Pero él se los agarró y los colocó sobre el apoyabrazos del sillón.
—Túmbate y relájate.
—Estoy muy llena —dijo ella, cerrando los ojos.
Suspiró e, incapaz de soportar por más tiempo el silencio que se había apoderado de la situación, levantó los párpados para ver qué estaba haciendo él.
Pedro estaba de pie a su lado y la miraba con una extraña expresión reflejada en la cara.
—¿Qué piensas? —preguntó ella.
Él vaciló.
—Dímelo —exigió saber Paula.
—Estaba pensando en todas las mañanas que me he despertado y me he quedado mirando cómo dormías, en la manera en la que apartas las colchas con las piernas, en cómo duermes con la mano bajo tu mejilla…
—¿Me has estado estudiando mientras dormía? —preguntó ella, impresionada.
—Frecuentemente.
—¿Por qué? —quiso saber Paula, que siempre había pensado que él no le prestaba ninguna atención.
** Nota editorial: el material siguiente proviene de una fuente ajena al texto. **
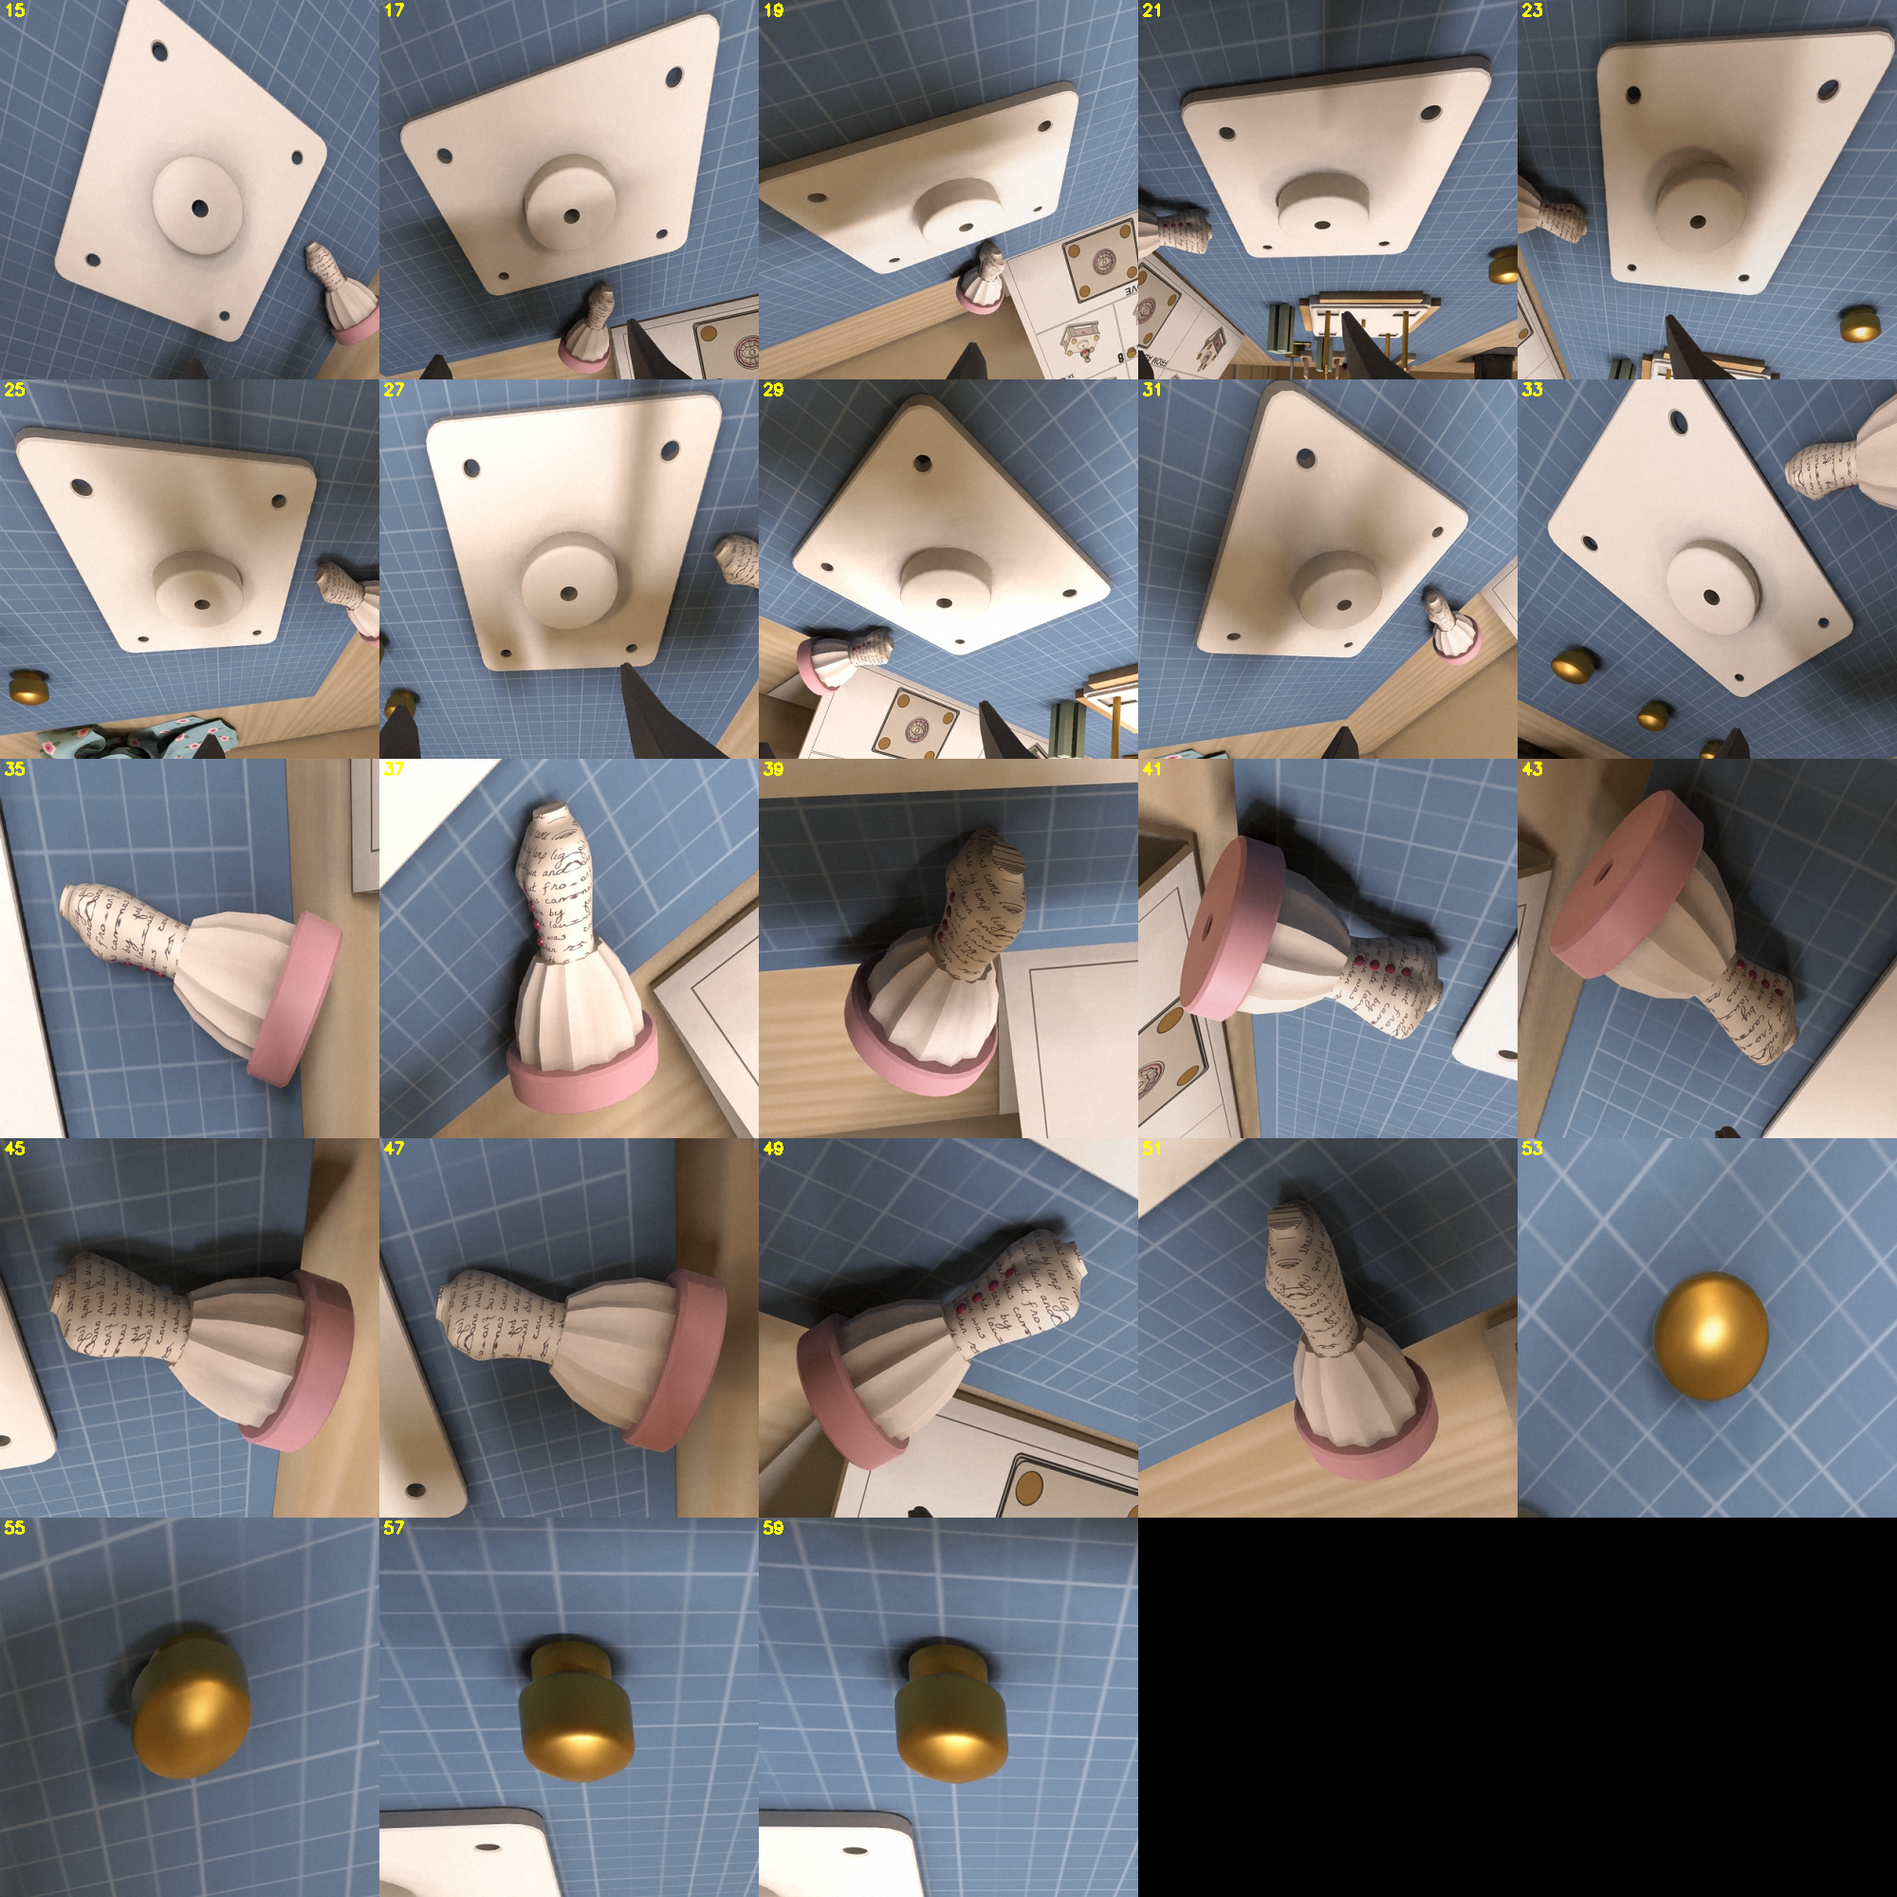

—Siempre pareces tan tranquila cuando duermes, estás tan guapa… Me hacía sentir placer, algo que llevar conmigo durante todo el día.
—No lo sabía…
—He echado de menos esos minutos cada mañana —confesó Pedro.
—No lo sabía —repitió ella—. Aunque recuerdo que a veces me despertaba con el sonido de la puerta cerrándose detrás de ti cuando te marchabas del ático.
—Era duro marcharse sin darte un beso de despedida.
—Debiste haberme besado.
—Siempre parecías tan tranquila que no quería despertarte.
—Bueno, puedes compensarlo si me besas ahora.
Él se acercó y posó los labios sobre los de ella. La besó con delicadeza y sintió cómo se le aceleraba el pulso, como siempre le ocurría cuando se acercaba a aquella mujer. Le acarició un hombro, la atrajo hacia sí y la besó más profundamente.
Paula sintió cómo las emociones le invadían el corazón, unas emociones dulces y fuertes al mismo tiempo. Él introdujo la lengua en su boca y con la mano le acarició la garganta, los pechos… y se detuvo en su tripa.
Dejó la mano allí, inmóvil.
Entonces rompió el beso y levantó la cabeza.
—Llevas puesta demasiada ropa.
—Quizá.
—En esta ocasión te la voy a quitar yo. No vas a esconder nada ante mí. Y esta vez no sólo voy a mirar, sino que también voy a tocar.
Antes de que ella pudiera protestar, la tomó en brazos y la subió a la planta superior del ático. Cuando la dejó sobre la enorme cama de su habitación, Paula ya no tenía ganas de quejarse. Pedro se arrodilló sobre las colchas y ella pudo ver que su cara reflejaba una expresión sensual, un poder apasionado que provocó que el corazón le latiera apresuradamente.
Le quitó la falda con un solo movimiento, así como la camiseta plateada que llevaba. La despojó del sujetador y de las braguitas con la misma implacable eficiencia.
Paula se sintió tímida durante un momento al verse allí tumbada, desnuda, mientras él estaba todavía vestido.
—He sido un tonto —dijo Pedro con mucha delicadeza—. He tenido conmigo durante todo este tiempo la mayor joya de todas. Y casi la pierdo.
—Oh, Pedro.
—Te amo, Pau. Siento no haberme dado cuenta antes de lo que significabas para mí, de lo que valías. Te compensaré por ello, te lo prometo. Si me lo permites.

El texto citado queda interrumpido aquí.